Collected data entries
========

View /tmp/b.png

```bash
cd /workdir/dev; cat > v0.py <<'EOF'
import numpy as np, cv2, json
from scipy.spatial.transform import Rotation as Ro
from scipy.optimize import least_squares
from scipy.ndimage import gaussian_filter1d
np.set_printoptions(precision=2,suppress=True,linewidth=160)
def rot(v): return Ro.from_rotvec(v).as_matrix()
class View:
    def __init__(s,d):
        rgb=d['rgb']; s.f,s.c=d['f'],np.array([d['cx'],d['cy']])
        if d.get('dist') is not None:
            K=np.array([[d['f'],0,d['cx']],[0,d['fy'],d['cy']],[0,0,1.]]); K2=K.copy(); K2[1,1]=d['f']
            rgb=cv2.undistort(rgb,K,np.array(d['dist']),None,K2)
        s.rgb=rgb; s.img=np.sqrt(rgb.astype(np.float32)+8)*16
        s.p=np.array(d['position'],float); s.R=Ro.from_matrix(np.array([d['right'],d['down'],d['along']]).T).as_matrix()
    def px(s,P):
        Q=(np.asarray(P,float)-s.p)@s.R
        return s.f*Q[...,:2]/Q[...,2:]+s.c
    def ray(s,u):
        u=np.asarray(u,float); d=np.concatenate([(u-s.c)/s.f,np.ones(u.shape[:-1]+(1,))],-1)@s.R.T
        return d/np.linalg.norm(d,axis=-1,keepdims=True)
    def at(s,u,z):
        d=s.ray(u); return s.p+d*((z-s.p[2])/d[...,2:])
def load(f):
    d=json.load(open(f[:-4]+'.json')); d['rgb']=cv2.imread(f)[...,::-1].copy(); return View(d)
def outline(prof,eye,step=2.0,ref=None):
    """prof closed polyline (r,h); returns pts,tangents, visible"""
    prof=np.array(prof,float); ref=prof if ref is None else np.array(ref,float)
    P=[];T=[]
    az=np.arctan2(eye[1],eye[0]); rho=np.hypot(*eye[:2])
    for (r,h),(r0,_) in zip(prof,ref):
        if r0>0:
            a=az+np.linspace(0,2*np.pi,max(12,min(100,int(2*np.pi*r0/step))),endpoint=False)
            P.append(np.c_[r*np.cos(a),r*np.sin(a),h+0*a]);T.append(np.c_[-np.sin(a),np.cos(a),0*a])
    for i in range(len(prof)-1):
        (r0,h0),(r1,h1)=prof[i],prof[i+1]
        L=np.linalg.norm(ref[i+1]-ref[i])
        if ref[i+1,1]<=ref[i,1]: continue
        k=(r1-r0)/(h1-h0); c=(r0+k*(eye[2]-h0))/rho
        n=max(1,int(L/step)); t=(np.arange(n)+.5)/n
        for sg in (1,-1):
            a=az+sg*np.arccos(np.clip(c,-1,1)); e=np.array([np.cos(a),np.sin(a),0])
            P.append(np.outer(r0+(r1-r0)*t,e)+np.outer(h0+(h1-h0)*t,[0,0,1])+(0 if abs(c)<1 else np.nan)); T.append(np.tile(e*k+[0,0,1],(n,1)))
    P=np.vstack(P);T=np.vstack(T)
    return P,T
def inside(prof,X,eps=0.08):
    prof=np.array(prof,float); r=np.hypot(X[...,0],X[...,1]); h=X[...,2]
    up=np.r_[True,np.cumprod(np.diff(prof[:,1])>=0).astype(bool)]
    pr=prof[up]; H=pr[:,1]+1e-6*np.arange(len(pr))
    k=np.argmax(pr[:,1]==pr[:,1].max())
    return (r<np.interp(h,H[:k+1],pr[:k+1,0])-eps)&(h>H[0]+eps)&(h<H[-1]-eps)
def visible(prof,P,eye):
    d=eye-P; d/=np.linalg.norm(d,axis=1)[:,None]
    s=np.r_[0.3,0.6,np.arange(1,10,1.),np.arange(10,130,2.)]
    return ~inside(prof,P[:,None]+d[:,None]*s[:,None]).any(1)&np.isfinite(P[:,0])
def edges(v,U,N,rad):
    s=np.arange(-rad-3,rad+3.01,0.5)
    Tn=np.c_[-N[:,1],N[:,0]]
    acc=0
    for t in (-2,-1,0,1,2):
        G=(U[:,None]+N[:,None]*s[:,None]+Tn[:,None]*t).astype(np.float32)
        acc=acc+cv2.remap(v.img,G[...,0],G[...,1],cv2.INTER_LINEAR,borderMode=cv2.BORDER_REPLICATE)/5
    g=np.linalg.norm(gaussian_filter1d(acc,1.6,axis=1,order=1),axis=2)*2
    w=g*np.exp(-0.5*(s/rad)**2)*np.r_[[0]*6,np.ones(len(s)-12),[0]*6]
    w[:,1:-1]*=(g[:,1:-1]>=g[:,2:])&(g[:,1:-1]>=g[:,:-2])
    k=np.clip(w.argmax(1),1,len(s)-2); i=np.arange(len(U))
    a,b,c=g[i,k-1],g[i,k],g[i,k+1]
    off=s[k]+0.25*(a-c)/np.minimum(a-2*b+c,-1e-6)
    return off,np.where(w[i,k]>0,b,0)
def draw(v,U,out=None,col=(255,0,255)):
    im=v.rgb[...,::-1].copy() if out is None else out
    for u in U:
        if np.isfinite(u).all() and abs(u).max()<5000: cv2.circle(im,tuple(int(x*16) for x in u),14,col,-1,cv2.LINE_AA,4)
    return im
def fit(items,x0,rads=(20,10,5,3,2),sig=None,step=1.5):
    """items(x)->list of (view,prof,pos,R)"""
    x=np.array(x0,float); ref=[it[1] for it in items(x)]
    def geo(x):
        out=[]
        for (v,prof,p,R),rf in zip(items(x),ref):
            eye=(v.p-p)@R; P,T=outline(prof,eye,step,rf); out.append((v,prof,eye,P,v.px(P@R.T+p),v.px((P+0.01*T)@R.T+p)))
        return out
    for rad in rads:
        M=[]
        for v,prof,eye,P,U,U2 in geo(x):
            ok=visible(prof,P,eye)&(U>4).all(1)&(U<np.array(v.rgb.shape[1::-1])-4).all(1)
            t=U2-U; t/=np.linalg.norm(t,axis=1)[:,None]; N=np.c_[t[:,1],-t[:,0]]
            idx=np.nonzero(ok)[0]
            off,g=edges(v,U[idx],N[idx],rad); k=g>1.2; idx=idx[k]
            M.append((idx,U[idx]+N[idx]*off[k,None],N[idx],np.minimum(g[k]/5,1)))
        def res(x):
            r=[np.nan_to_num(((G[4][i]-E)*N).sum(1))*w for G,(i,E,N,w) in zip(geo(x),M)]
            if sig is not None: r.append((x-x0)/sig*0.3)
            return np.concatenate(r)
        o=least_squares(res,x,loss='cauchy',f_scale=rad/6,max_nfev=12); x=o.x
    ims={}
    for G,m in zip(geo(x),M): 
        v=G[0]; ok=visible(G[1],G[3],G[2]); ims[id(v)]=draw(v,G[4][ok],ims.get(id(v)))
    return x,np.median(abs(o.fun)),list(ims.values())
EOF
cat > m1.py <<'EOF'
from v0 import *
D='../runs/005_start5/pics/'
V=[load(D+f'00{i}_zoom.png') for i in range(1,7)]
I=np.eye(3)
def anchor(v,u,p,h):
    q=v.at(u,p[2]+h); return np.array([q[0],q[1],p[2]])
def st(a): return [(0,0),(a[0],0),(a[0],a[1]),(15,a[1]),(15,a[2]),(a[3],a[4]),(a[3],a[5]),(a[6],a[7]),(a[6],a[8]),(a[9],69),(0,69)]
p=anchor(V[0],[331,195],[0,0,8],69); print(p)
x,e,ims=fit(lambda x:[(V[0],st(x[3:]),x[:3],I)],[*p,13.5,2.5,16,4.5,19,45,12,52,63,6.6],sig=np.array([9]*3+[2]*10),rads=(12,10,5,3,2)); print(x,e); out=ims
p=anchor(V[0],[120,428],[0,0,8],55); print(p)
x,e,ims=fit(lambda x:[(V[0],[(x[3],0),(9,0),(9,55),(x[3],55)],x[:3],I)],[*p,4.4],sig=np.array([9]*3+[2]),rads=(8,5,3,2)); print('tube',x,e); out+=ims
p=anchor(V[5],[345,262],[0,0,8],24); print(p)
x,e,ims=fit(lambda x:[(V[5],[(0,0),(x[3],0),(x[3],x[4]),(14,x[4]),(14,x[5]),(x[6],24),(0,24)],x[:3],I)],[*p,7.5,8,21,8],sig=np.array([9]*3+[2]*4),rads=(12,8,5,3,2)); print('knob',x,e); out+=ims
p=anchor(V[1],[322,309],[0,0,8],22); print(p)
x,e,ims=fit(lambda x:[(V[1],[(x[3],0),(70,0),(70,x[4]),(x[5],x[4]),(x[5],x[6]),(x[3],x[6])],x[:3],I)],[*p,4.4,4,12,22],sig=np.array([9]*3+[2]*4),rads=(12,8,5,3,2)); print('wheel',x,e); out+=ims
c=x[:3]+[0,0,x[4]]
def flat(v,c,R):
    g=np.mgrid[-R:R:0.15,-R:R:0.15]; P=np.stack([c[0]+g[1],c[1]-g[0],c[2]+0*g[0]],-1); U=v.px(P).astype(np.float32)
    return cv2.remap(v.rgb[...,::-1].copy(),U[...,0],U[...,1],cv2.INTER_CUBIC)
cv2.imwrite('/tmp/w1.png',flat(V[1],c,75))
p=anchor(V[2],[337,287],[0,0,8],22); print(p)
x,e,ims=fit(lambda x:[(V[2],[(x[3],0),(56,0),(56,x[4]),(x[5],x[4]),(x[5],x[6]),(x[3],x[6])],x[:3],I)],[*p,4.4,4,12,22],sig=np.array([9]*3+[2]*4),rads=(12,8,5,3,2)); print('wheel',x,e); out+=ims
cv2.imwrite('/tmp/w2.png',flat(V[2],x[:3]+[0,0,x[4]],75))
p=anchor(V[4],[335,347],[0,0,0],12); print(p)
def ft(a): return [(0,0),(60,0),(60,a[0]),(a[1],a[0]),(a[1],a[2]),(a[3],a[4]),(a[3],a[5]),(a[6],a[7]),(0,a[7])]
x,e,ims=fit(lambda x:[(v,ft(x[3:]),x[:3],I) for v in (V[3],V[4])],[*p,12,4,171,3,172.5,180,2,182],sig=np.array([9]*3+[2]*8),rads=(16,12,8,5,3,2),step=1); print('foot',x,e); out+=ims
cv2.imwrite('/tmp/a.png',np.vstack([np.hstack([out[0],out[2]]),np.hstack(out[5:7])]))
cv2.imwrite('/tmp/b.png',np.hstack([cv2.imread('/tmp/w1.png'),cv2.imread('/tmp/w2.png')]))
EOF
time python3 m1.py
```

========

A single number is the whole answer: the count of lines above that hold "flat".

3